本作では、婚約者のいる女性・ロッテに恋をした青年ウェルテルが、その叶わぬ想いに苦しみ、果てには自殺を図るまでの経過が彼女への手紙の形で綴られています。
ゲーテの実体験に基づいているという点が本作のポイント。
彼は23歳の時であったシャルロッテ(当時19歳)に魅了され、恋に落ちます。しかし、彼女には婚約者がおり恋愛関係を結ぶことを拒まれ、結局彼女は別れも告げずゲーテの元を去ってしまいます。
失意に沈むゲーテは、彼女の結婚が近づくにつれ自殺も考えるように。そんな時、ゲーテの友人エルーザレムが人妻に恋して容れられず、絶望して自殺したとの知らせにゲーテは大きな衝撃を受けます。
この友人が自殺する前後の様子を文書にし、自身の失恋体験と合わせ本作の構想が得られたとのこと。着想からわずか4週間で執筆されたというのだから驚きです。
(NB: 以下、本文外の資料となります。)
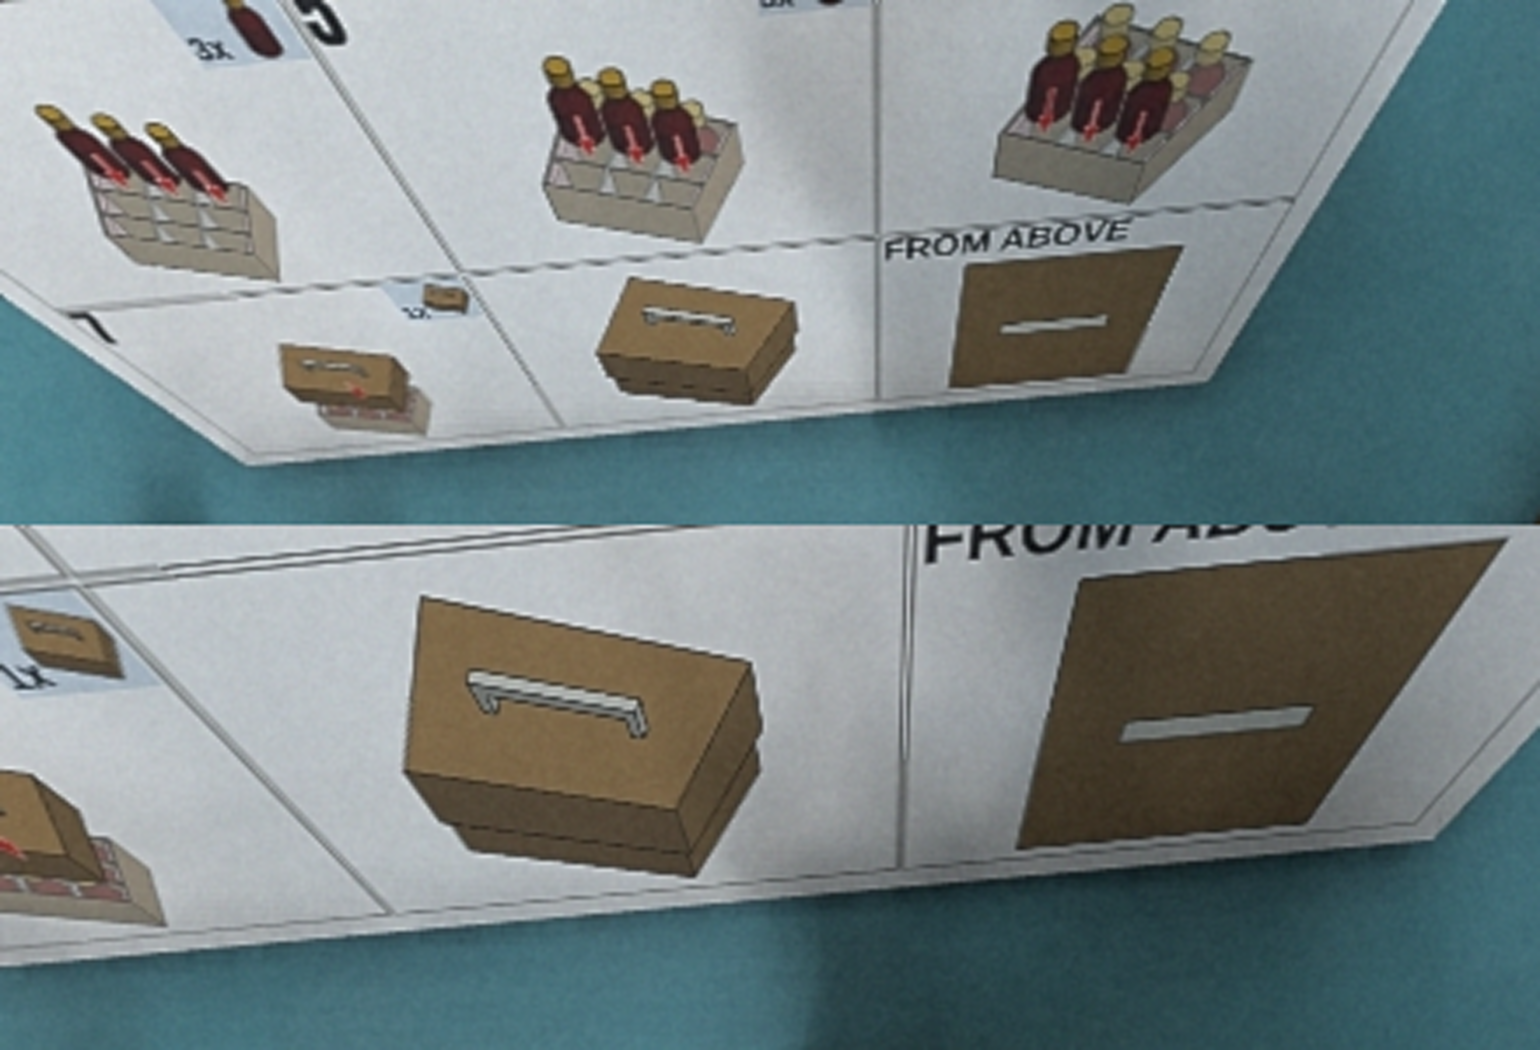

恋に落ちた者なら誰しも分かるであろう片想いの苦しみ。
それが全編に散りばめられた美しい文章で表現され、読者に魅惑的な印象を与えています。
以下、いくつか本編からの抜粋を。
以下、いくつか本編からの抜粋を。
「なぜたよりをしないかって?…察しがつかないのかなあ、私は無事で、しかも―。簡単にいうと、私には一人の知合いができた。それが私の心をすっかり占めている」(6月16日)
「たしかに、私は感ずる。…ロッテは私を愛している!…あのひとが私を愛してから、自分が自分にとってどれほど価値あるものとなったことだろう」(7月13日)
「もし恋なかりせば、この世はわれらの心にとってなんであろうか?」(7月18日)
「愛するロッテよ、この一室にいて、あなたに手紙を書かずにはいられなくなりました。…この部屋に足を踏みいれるやいなや、あなたの姿、あなたの思い出が、私に襲いかかってきました。おお、ロッテ!きよらかに、あたたかく!ああ、あの最初の幸福な瞬間がふたたびよみがえってまいりました」(1月20日)
「きまりました、ロッテ、私は死にます」(12月21日)
「弾はこめてあります。―12時が鳴っています!では!ロッテ、ロッテ!さようなら!さようなら!」(12月22日)
尚、本作に基づいた映画も製作されております。評判のほどは分かりませんが。。